Shane Hansen ’18 graduated with a double major—physics-math and religion—and a minor in chemistry and is currently pursuing a master’s in mechanical engineering at Lehigh University through the 4+1 degree program Moravian College has established with Lehigh. Curious to learn the particulars of why he was offered a place in the master’s program, he asked one of the department heads at Lehigh who told Hansen it was his religion degree that convinced them.
“He went on to describe how he and a team of engineers had traveled to a village in South America where they installed a water filtration system that would run through the night to deliver clean water to the residents for the next day,” Hansen explains. “The villagers, unaccustomed to the availability of clean water and fearing that the system would fail, ran the filtration system nonstop, collecting and storing clean water until the system finally burst and had to be replaced.”
The engineers knew how to install the filtration system but had no understanding of the mind-set of the population they were serving.
“With my background in religion, I will bring a humanistic perspective to a job,” says Hansen whose knowledge of Islam, for example, would influence his approach to an engineering project in the Middle East and impact the ultimate success of that work. It is the liberal arts education Hansen received here at Moravian that broadened his knowledge and will make him a more effective engineer.
The Dual Degree Program
The path to engineering at Moravian begins with an undergraduate degree, usually in physics; chemistry is recommended for those interested in chemical engineering. Students then have four options:
Continue onto graduate studies in engineering at the institution of their choice
Pursue the 4/1 graduate program, earning a BS in physics from Moravian in four years followed by a master’s degree at Lehigh University in mechanical engineering or mechanics.
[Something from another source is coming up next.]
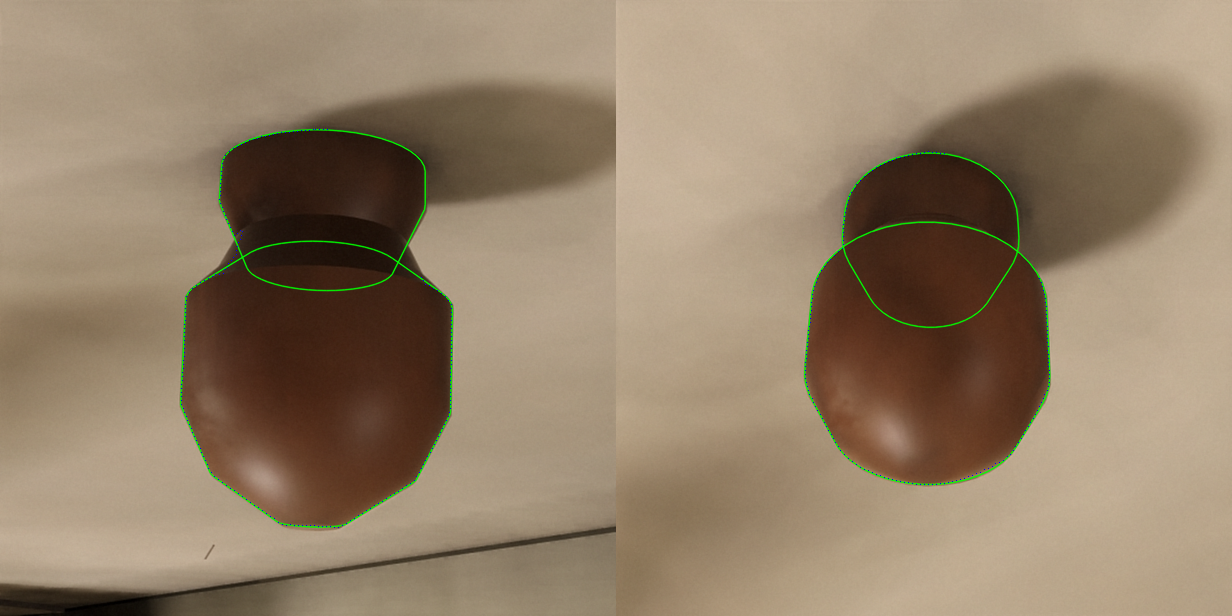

Opt for the 3/2 dual degree program, earning a BS in physics from Moravian over three years followed by two years of study at Washington University in St. Louis for a BS in one of seven engineering concentrations.
Go for a 3/3 through our relationship with Washington University, taking an extra year to add a master’s degree.
Katie Bahnck ’18 chose number 4 with a twist. Not wanting to miss her senior-year experience, she chose to complete a full four years at Moravian before heading to Washington University. When she completes the program there, she will have a BS in physics, and a BS and MS in mechanical engineering.
Bahnck, a first-generation student, came to Moravian to study math and education, but her lifelong interest in science called to her to dive deeper into the field. Inspired by the enthusiasm of Ruth Malenda, assistant professor of physics, she chose to major in physics. “I didn’t know I wanted to do engineering until I took a class in mechanics with Professor Roeder,” says Bahnck. She liked the way the curriculum at Washington University aligned with her undergraduate study, so she applied and was accepted. Now in her second year, she is thrilled with her decision.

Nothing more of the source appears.